Remembering genocides and mass atrocities matters for survivors, for victims and it concerns us all.
By Dr Julia Viebach
On an overcast day outside Kigali, Rwanda’s capital, Rosalinde and I were sitting in front of her house overlooking the stretch of mountains in front of us. Soaking in the beauty around me, Rosalinde’s story of how she survived the 1994 Genocide Against the Tutsi in Rwanda seemed unreal, as if from a distant country in a distant time. But it is only 27 years ago, at this very place, that Rosalinde and so many other Genocide survivors lost their loved ones: daughters, sons, husbands, brothers, sisters, parents, uncles, aunties, cousins, grandparents, friends and neighbours.
Around one million lives were lost in only 100 days.
Rosalinde and one cousin were the only survivors in her family. She holds the memory of her dead family dear, admitting that, “the grief remains because genocide and death is in our hearts.”
For many survivors of the 1994 Genocide it is therefore tremendously important to remember those who perished in 1994. Rosalinde continues, explaining that “we remember after the 100 days because we represent whom we lost; it is a way of building ourselves. It is about restructuring a normal relationship to those who died.”
Every year, starting 7 April, Rwanda commemorates the victims of the 1994 Genocide against the Tutsi. The national mourning period lasts one week whereas many survivors commemorate the massacres on the calendric day they took place between 7 April and 4 July 1994. The commemorative services often include survivor testimonies, burials and at night, vigils are held.

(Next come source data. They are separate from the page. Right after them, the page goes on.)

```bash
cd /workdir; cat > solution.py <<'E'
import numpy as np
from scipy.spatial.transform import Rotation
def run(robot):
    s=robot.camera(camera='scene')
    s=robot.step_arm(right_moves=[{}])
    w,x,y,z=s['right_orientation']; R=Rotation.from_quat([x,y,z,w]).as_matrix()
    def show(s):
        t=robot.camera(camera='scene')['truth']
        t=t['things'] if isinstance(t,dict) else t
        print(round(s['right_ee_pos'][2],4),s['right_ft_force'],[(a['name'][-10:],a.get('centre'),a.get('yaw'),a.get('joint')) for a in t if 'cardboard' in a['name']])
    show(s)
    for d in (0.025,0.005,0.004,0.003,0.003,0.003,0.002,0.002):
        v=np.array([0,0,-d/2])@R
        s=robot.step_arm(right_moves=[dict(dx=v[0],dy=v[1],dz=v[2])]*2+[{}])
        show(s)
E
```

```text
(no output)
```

During earlier sparks of ethnic violence in the 70s and early 90s, and during the 1994 Genocide, survivors did not have the chance to bury or mourn those who were killed. This is one reason why the annual commemoration is essential for many survivors although, as Rosalinde expressed, “remembering is an everyday activity; it never leaves us.”
But the commemoration period is particularly relevant for the social memory-making process, because, as many survivors expressed in interviews, the commemoration makes their pain and grief real as it is publicly acknowledged and the victims of the Genocide are socially recognised.
Rosalinde reaffirmed, “commemoration shows us that we are not alone.”
Given the loss of belief in social norms and values this is an important aspect of commemoration for many survivors. Remembering is important for the victims of genocides and mass atrocities because as Holocaust survivor Elie Wiesel once wrote, “to forget a Holocaust is to kill twice”. Remembering connects what is lost to what is there. Remembering gives faces and names to those who died cruel and unjust deaths.
Many survivors of the Genocide Against the Tutsi talk about the importance of commemorating the dead so as to re-member them into the world of the living, to transform a present absence into a symbolic presence.
Honore is a survivor of a church massacre in Rwanda’s Eastern province. He lost all members of his family. He explained that, “remembering makes them unforgotten. During commemoration or when I go to the Genocide memorial where they are buried, I pause to reflect on what they meant to me, on all the good time we had together, but I also remember then how badly they were killed.
Remembering can give solace but it is very painful, too.”
Adelite, who had lost her children during the 1994 Genocide, added that, “the family that doesn’t remember will fade away”. Remembering lost loved ones is therefore a moral obligation. Importantly, remembering gives victims back their dignity that they lost in life and in death.
Remembering the violent history of our own country and of those in far distance concerns us all in the present, and for the future. Why? So we learn not to repeat the mistakes and crimes from the past and so that genocide and mass atrocity can never happen again.
“Empathy is weakness” was one motto of the German SS. Remembering the victims of such atrocity reconnects us to our humanness and at the same time teaches us about the failure of humanity because of indifference and apathy.
The International Community was indifferent to the crimes happening before their eyes in Rwanda in 1994. It was too small a country, too far away, too unimportant and bluntly put, too black.
Remembering genocide is relevant today, because globally we see a steady rise in hate crime motivated by racism, religion or homophobia. We see a trend of xenophobia and fear of “otherness” at a time where thousands of people are fleeing war and injustices in their home countries turning to the West for help.
Sadly, we also see the rise of far-right parties in Central, Eastern Europe and right-wing movements in the US that want to re-evoke ideas of a hierarchy of humans that we hoped were a matter of the past.
But this is precisely, why we need to wake up now; why we need to hear and listen to the endless cry that is not of one country and not of one time but is here right before us. To do so, we need to bring back empathy for the suffering of “others” near and far – through remembering.
Dr Julia Viebach is a Departmental Lecturer in the African Studies Centre at the University of Oxford.